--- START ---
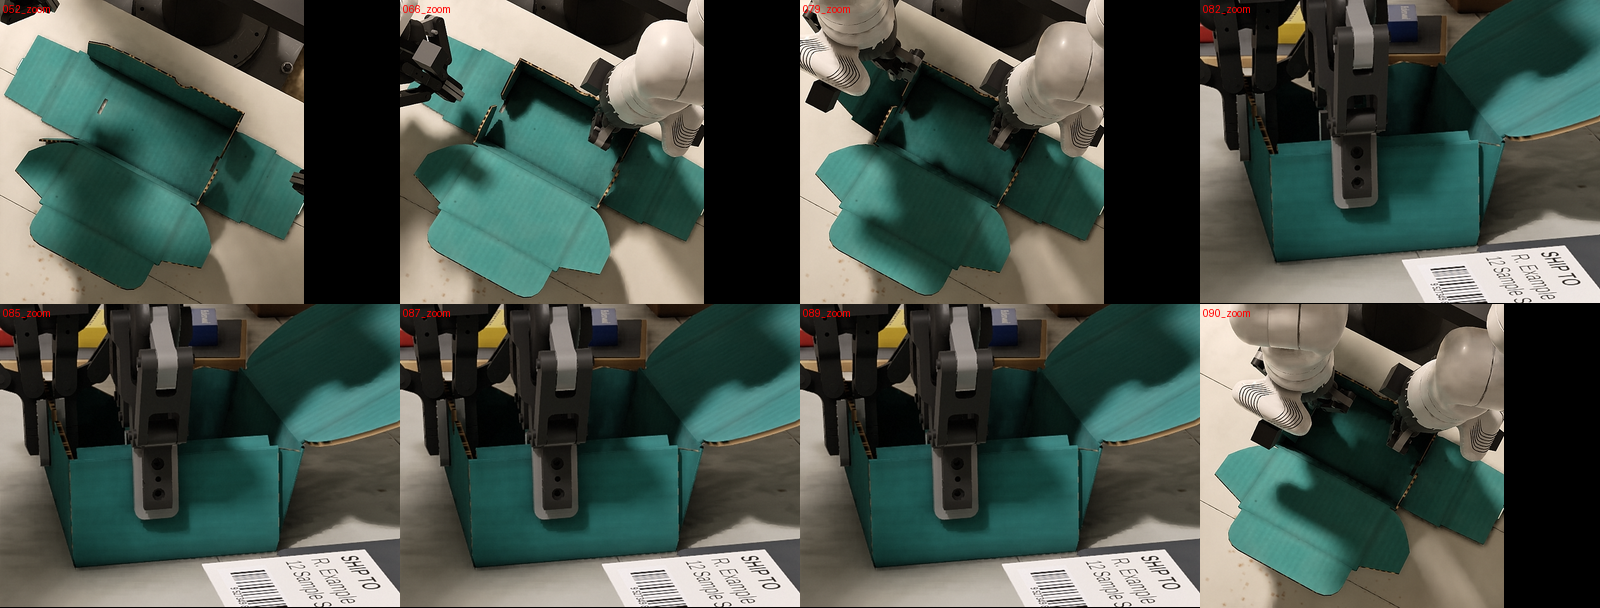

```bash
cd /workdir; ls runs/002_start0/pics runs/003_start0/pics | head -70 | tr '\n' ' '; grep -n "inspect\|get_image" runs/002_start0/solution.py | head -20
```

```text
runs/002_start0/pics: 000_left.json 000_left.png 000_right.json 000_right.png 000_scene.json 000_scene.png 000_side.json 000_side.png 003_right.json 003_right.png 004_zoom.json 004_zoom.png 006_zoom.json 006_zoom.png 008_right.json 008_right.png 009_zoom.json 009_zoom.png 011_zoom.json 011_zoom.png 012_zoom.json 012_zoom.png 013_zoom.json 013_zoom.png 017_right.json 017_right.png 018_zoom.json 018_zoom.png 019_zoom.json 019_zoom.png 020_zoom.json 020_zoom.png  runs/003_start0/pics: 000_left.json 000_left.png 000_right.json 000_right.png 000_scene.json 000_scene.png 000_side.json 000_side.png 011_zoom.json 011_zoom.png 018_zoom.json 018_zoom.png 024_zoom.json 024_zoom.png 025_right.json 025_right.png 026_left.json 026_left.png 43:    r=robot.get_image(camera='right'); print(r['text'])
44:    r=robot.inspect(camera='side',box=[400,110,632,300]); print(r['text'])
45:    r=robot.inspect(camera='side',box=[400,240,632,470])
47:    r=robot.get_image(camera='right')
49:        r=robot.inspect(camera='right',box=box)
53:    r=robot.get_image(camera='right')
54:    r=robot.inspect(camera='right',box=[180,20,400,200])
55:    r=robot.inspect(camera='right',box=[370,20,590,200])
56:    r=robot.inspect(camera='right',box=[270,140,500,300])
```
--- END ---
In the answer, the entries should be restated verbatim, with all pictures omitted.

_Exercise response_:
```bash
cd /workdir; ls runs/002_start0/pics runs/003_start0/pics | head -70 | tr '\n' ' '; grep -n "inspect\|get_image" runs/002_start0/solution.py | head -20
```

```text
runs/002_start0/pics: 000_left.json 000_left.png 000_right.json 000_right.png 000_scene.json 000_scene.png 000_side.json 000_side.png 003_right.json 003_right.png 004_zoom.json 004_zoom.png 006_zoom.json 006_zoom.png 008_right.json 008_right.png 009_zoom.json 009_zoom.png 011_zoom.json 011_zoom.png 012_zoom.json 012_zoom.png 013_zoom.json 013_zoom.png 017_right.json 017_right.png 018_zoom.json 018_zoom.png 019_zoom.json 019_zoom.png 020_zoom.json 020_zoom.png  runs/003_start0/pics: 000_left.json 000_left.png 000_right.json 000_right.png 000_scene.json 000_scene.png 000_side.json 000_side.png 011_zoom.json 011_zoom.png 018_zoom.json 018_zoom.png 024_zoom.json 024_zoom.png 025_right.json 025_right.png 026_left.json 026_left.png 43:    r=robot.get_image(camera='right'); print(r['text'])
44:    r=robot.inspect(camera='side',box=[400,110,632,300]); print(r['text'])
45:    r=robot.inspect(camera='side',box=[400,240,632,470])
47:    r=robot.get_image(camera='right')
49:        r=robot.inspect(camera='right',box=box)
53:    r=robot.get_image(camera='right')
54:    r=robot.inspect(camera='right',box=[180,20,400,200])
55:    r=robot.inspect(camera='right',box=[370,20,590,200])
56:    r=robot.inspect(camera='right',box=[270,140,500,300])
```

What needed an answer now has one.